Prevention is good. I will happily spend five hours in training now, while I have five hours, to save a half-second when I really need it.
But you can't prevent them all. You also have to learn to break out of a freeze. Breaking a freeze is hard. Freezing works more often for more prey than running or fighting. The old part of your brain knows this. It doesn't have a lot of faith in any of this new-fangled training. Breaking the freeze directly pits your will against your hindbrain.
This is back-engineered. This is how I remember breaking out of my own freezes and meshes pretty well with others who were aware enough of what went on internally to talk about it. It also points up some things that were very common in people who stayed frozen.
1) Recognize that you are frozen. It's harder than it sounds. Sometimes a really bad freeze feels...nice. Warm and floaty. Crystal calm. You can feel completely aware of every detail around you and even compliment yourself on how clearly you are thinking and how calm you are. You might even have very logical reasons for doing nothing. Here's a clue- if you or someone you care about are taking damage, you are frozen. Recognize it and act.
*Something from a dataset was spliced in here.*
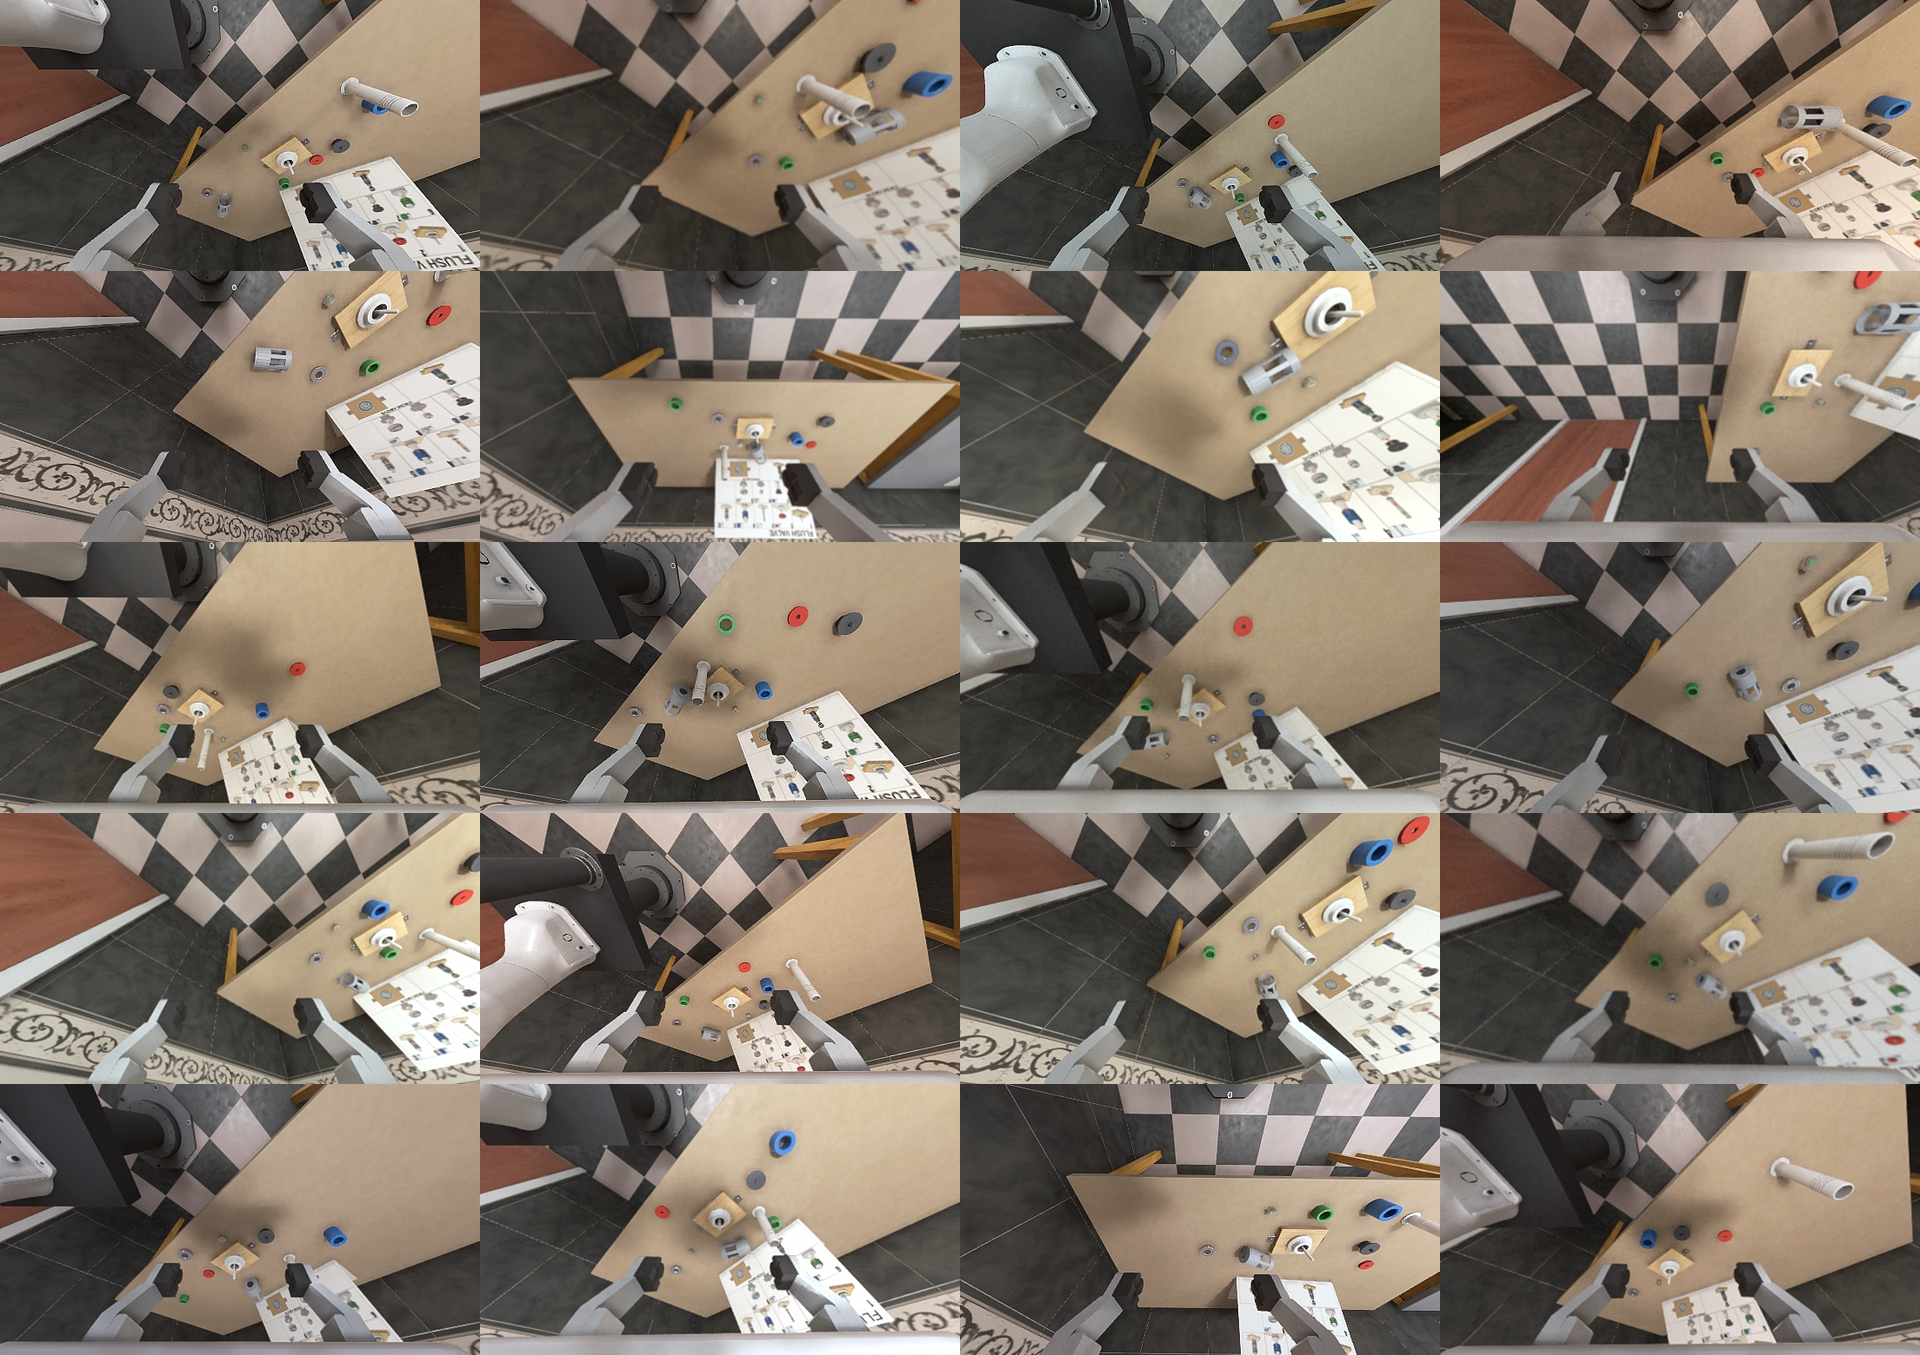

1a) There's another form of freezing, too. I call it the adrenaline loop. It is freezing in action. Doing the same thing over and over even though it is not working or you can see death on the horizon. This is a direct will vs. hindbrain contest. Remember how the hindbrain doesn't trust that new-fangled idea of training? It's also not big on the idea that you can think ahead. It can sense death and all it knows, all it accepts, is that what it has done so far hasn't gotten you killed. It will vote to stick with the plan. Catch me at home or a seminar and I usually have a very ugly video of this in my bag.
2) This is the part I get handwavy about. Once you recognize you are frozen, you make a conscious decision to do something- almost anything- and you do it. Scream. Hit the guy. Something. This is handwavy (everyone gets that, right? the one step in a complicated process where everyone just hopes that things work out and the person explaining waves hands around in an attempt to distract you from the fact that he really doesn't have an answer?). I know what I've done. I know this can work. I have no idea if telling you is enough. I have no way of inspiring terror to the point of a freeze in students and then coaching them until acting is a habit. I can tell you you must take conscious control of your body, but I look around and see how few people seem to have conscious control of any aspect of their lives and I lose a bit of hope. If you are frozen, act.
3) Do it again. This may be personal, maybe pretty universal. This is deep in that area that is hard to research. In my experience, I tell myself to do something, do it and I'm still fighting the hindbrain. Do it twice, however and the hindbrain accepts that the change hasn't gotten me killed and lets me get to work.
That's the pattern for me. Recognize the freeze. Make myself act. Make myself act again. Then I can enter the sixth circle.